Per il capogruppo del Pdl Luigi Albore Mascia, «sono cose che mortificano la democrazia. La nostra reazione dinanzi al ritiro delle dimissioni da parte del sindaco D'Alfonso è di stupore, meraviglia, incredulità per un atto che appare una sfida, un atto di arroganza che avrà pesanti conseguenze sulla città. Da oggi inizia una nuova battaglia: quella dell'indignazione», ha aggiunto Mascia con i consiglieri Gianni Teodoro, Guerino Testa, Marcello Antonelli, Roberto Renzetti, Massimiliano Pignoli, Alfredo Castiglione e Nicoletta Verì. L'opposizione ha anche ufficializzato che il Pdl solleciterà «il Ministero degli Interni, attraverso un'azione parlamentare, affinché vengano inviati degli ispettori a Pescara per aprire quei cassetti del castello di cartapesta dell'amministrazione D'Alfonso». Il consigliere Lorenzo Sospiri ha poi fornito una lettura politica della vicenda: «Questo escamotage normativo palesa la volontà del Pd di mantenere il controllo della città in vista delle elezioni. Per noi la consiliatura è terminata. Il nostro compito, ora, è di evitare che il centrodestra si perda in inutili chiacchiere e lavori per dare un'alternativa credibile alla città. D'ora in poi parteciperemo alle sedute del Consiglio solo per svolgere la funzione di controllo ma non per altro, e non di certo per questioni di straordinaria amministrazione. Quello che è successo è politicamente molto grave».
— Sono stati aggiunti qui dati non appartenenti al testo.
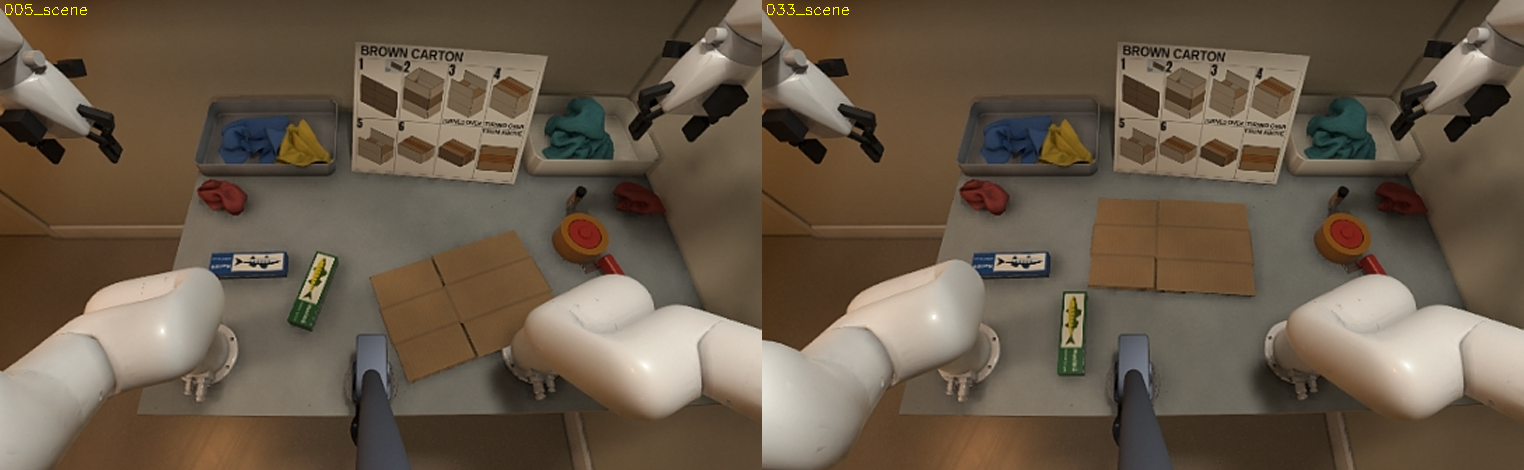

Pastore nel corso della conferenza stampa di ieri ha poi rivolto un appello agli assessori e ai consiglieri più indipendenti, affinché prendano le distanze dalle decisioni dell'amministrazione e del sindaco rassegnando le dimissioni dai loro incarichi. Così facendo l'obiettivo del Pdl è di raggiungere i numeri per far cadere il consiglio comunale. Intanto un'altra nube incombe sul Comune. Venerdì prossimo il Consiglio di Stato si pronuncerà sul ricorso dell'opposizione circa la richiesta di annullamento delle elezioni dell'aprile scorso e il riconteggio delle schede. Secondo l'opposizione si trattò allora di un risultato "anomalo".
«Se la sentenza sarà a noi favorevole -ha spiegato l'avvocato Grossi- e ci verranno riconosciuti i voti che a noi risultavano e che invece ufficialmente ci hanno penalizzato, il Consiglio comunale sarà automaticamente decaduto, e di conseguenza verrà nominato il commissario prefettizio fino alla data delle elezioni. Ovviamente tutto dipenderà dalla motivazione che verrà data».